Some people develop early on a love of sports. For others it’s music. Or machines.
Or today the wonders of computer technology. For me it was the curiosities of the words
people used to say the same thing in different languages, a love that led me
eventually to linguistics and culture theory and a career in language teaching.
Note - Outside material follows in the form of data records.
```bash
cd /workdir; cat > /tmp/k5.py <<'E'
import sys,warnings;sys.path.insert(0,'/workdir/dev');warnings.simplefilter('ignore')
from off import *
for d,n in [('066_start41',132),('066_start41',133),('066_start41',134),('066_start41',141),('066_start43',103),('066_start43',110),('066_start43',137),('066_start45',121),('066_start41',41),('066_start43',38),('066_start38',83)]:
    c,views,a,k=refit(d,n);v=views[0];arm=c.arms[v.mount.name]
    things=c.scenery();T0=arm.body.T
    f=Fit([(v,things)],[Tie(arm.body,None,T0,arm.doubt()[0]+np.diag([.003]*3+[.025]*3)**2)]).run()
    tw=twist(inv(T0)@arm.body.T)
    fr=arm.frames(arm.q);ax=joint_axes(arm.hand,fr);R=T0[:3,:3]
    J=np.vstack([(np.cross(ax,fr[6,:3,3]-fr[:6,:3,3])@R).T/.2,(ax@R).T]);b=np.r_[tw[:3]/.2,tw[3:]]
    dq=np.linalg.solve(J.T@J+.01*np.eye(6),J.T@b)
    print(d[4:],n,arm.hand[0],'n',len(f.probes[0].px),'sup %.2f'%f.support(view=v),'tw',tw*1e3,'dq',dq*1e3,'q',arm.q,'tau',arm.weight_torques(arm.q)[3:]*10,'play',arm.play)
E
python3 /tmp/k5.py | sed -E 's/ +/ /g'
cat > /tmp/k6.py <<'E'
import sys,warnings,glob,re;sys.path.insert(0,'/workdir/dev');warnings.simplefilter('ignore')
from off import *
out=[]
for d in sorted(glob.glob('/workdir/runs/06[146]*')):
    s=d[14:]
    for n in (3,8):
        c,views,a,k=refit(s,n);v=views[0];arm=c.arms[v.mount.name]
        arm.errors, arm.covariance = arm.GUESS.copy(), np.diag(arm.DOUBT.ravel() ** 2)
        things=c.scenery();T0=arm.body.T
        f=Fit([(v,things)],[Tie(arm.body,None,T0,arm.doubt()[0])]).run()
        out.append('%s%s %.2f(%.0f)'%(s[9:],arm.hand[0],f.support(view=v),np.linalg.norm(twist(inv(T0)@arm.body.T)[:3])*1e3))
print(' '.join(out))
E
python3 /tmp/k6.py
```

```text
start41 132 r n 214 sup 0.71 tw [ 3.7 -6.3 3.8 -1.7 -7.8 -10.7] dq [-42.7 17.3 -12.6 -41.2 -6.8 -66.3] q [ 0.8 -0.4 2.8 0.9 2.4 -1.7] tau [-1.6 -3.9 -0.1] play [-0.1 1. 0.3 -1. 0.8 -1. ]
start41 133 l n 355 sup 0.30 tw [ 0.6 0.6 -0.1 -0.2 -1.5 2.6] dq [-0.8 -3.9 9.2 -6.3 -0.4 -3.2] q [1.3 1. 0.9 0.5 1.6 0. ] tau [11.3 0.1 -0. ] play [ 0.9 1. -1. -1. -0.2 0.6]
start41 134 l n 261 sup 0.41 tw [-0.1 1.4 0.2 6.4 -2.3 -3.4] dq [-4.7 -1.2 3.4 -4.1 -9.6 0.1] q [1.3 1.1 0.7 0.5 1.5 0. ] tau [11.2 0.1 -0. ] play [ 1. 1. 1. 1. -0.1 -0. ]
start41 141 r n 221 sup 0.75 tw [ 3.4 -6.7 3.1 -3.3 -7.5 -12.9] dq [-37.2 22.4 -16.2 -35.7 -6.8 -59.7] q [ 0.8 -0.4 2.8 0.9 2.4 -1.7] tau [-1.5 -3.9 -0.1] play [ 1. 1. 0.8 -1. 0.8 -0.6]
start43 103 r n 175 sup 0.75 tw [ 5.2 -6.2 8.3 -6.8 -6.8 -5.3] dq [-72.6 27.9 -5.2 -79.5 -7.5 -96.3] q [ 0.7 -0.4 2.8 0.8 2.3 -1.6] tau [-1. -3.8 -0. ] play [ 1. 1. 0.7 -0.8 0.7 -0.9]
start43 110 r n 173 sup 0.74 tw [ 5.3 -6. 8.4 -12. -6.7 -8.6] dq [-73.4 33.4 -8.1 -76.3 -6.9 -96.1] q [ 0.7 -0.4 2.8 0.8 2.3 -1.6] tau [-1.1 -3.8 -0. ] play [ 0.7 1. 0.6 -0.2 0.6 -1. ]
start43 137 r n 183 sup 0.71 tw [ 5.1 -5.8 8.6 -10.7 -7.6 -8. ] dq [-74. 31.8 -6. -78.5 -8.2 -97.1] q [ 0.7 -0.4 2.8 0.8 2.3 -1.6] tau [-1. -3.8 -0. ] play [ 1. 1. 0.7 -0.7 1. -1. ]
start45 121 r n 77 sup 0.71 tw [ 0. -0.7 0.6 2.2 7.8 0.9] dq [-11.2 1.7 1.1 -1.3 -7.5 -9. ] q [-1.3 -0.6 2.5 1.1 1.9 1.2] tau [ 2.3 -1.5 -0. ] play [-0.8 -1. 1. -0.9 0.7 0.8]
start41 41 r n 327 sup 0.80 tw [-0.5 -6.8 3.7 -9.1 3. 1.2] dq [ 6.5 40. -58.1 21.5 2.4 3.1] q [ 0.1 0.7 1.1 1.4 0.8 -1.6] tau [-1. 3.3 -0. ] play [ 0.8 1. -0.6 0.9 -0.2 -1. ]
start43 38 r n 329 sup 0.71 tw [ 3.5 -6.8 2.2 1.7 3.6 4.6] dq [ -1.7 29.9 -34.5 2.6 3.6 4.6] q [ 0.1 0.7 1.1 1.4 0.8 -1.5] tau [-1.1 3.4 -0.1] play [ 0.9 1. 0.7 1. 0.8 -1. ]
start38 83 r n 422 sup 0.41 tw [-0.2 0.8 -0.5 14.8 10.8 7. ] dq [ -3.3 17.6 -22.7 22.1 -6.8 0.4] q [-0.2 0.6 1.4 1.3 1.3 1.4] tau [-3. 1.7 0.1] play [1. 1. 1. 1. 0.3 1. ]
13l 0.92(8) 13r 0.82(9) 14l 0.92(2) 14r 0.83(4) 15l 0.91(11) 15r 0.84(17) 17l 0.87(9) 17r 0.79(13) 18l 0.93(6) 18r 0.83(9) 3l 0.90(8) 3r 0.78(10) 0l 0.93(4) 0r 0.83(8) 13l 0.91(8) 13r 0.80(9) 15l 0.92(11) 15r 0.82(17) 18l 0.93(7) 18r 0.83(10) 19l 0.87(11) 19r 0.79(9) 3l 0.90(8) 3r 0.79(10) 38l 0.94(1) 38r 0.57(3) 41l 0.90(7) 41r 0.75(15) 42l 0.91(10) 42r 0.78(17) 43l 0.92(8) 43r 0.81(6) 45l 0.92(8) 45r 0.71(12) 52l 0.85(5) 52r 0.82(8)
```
It’s my grandmother’s fault.
She used to plan a good cry every year on New Year’s Eve. It was her time to let out all her frustrations,
admit that fifty years after the death of her mother she still felt the loss
vividly on the year-end holidays. I’ve
picked that up. I get sentimental about
the past on New Year’s Eve.
Just sat at the dinner table with my two favorite human beings – my husband Taku
and my niece Amy who leaves for the other side of the world the day after
tomorrow, back to her current life of trying to ease the burden of Burmese
refugees. We fed a couple of the pieces
of sushi we were not able to finish to the girls. OK, so feeding raw salmon and yellowtail to
dogs is what many would call a ridiculous waste. But my little girl had an operation on her
leg last week and has suffered a terrible reaction to the pain medication, and it’s
been a rough week. And there’s nothing
in the world I wouldn’t do for her at this point. Taku came home with a gorgeous sushi plate
and in one fell swoop I put a nod to my twenty-four years in Japan together
with the proof that my life today is happy and rich and filled with love. And at the same time I remember with fierce
nostalgia watching my grandmother let loose on the one day of the year she
allowed herself to cry. And learning
languages and learning what a big world was out there for me to explore. So many rich memories to choose from.
Bounce, aka Boobie |
Come sit on my lap, little girl with the balloon around your
neck to keep you from fussing at the stitches, which will not come out till
next week. Help me remember back to when
all these many adventures got started.
To how it was in the beginning.
This is a time for such reminiscences.
Then we’ll watch the new year come in together and look forward
to the stitches coming out and to Amy’s next home leave, and to springtime and
warm days once more.
But for now, Boobie, my dear, let’s you and me, and your
sister Miki, and your other papa-daddy Taku wish everybody we know a bonne
année and einen guten Rutsch ins neue Jahr and an akemashite omedeto (in your
papa-daddy’s native language).
And, snovim godom.
Let’s not forget snovim godom.
Gene Ahern photo credit
2 comments:
Dear Alan,
That was a mighty impressive New Year's speech! Very uplifting. A Happy New Year to you and your family, too.
Emil in Stockholm.
Lovely, Alan. Just read now (Jan. 8). Great to have this history and reminiscences. Snovim godom to you and Taku and the girls.